A post lockdown spending bounce and talking up the market will not prevent an inevitable downward trend to house prices, which look set for a 12 percent hit across the board this year, ANZ Bank economists say.
In its latest property focus, the bank's economists say the period ahead is when “people on the street will feel the recession in lasting ways" on the back of rising unemployment and cautious business sentiment.
The ANZ forecast represents a modest improvement on last month's expectations for a 13.5 percent drop, linked to an 8-to-10 percent contraction in gross domestic product.
“Although low interest rates will cushion the economic blow to some extent, weaker incomes and reduced job security will weigh on the housing market,” the report said.
The shortage of housing will also likely abate, particularly in tourist regions where there's less demand for short-term accommodation.
Senior economist Liz Kendall said that while there have been reports of busy open homes and strong buyer demand, these were for listings that were deferred by the lockdown.
“Tightness in the market has abated. This slackening and an end to the post-lockdown flurry should see more downward pressure on prices emerge in coming months, especially as the economy settles at a weaker trend after the post-lockdown bounce,” she said.
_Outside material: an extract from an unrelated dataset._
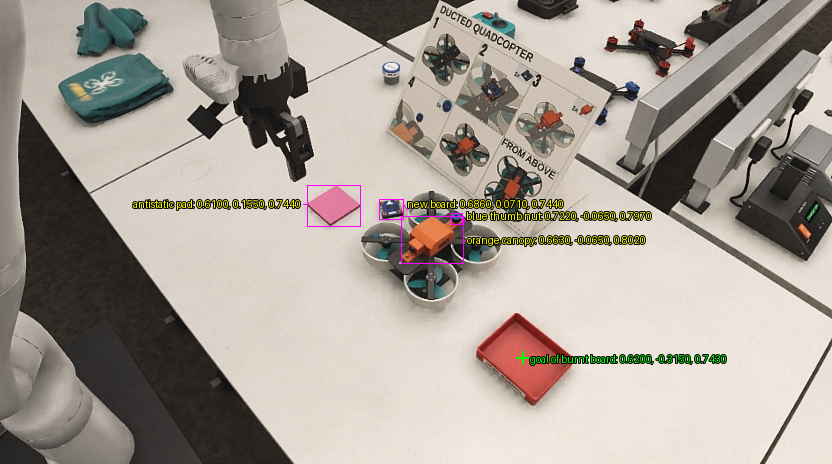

Kendall said wage subsidies and other fiscal policy measures are “masking and deferring the impact, and more job losses are on the way.
“Firms' profits are expected to be lower, especially in hard-hit sectors like tourism and hospitality, and some will shut up shop.”
ANZ's economists expect unemployment to peak at 10 percent in the September quarter, compared to the 4 percent rate before the pandemic.
Lost income, weak demand for exports, primary sector challenges and persistent impacts on industries including tourism will all create an “economic hole.”
Kendall said those whose jobs have been lost or whose incomes have taken a hit will get a small reprieve via lower interest rates, “but it’s only a partial offset to a much bigger income shock and some will still find themselves in a position where they can no longer afford to service their debt.”
ANZ said the housing shortage picture – estimated at between 50,000 and 100,000 pre-covid - is likely to change as migration-led population growth slows and as the supply of available houses increases in the short term.
It also estimates that the reduction in tourism-related demand for accommodation will also reduce the need for houses as short-term rentals, many of which will move into longer-term rentals or be sold.
The ANZ economics team found the housing shortage could potentially fall by between 35,000 and 40,000 by the end of 2022, on the basis of net migration, slower new building and a small decline in household size as house prices and rents fall.
This could be tempered by the fact that young people tend to bear the brunt of unemployment increases and are usually more willing to live in larger households if necessary, the bank said.
The report noted that with job losses and increased supply of short-term rental properties, regions with the most per-capita exposure to tourism, migration and high rates of building will be hit the hardest.
Supporting that, since March house price falls have been the most pronounced in Otago, down 3.3 percent, Manawatu-Whanganui, down 2 percent and Auckland, off 1.7 percent.
On a vulnerability rating, Queenstown-Lakes, Tauranga City and Thames-Coromandel are the most at risk of price shocks with Wairoa, Tararua and the Chatham Islands at the other end of the scale.
CoreLogic senior property economist Kelvin Davis said those regional effects were hitting first-home buyers, who accounted for 23 percent of the market, the lowest level in about two years. Davis said that indicated emerging affordability pressures for “would-be” buyers.
“At a more granular level, most of the main centres have mirrored the NZ picture, although wider Wellington city continues to see a high market share for first-home buyers."
He said that in Dunedin, first-home buyers could “well be starting to struggle” with the previous rapid gains in prices, while mortgaged investors have seen their market share grow strongly over the past few months.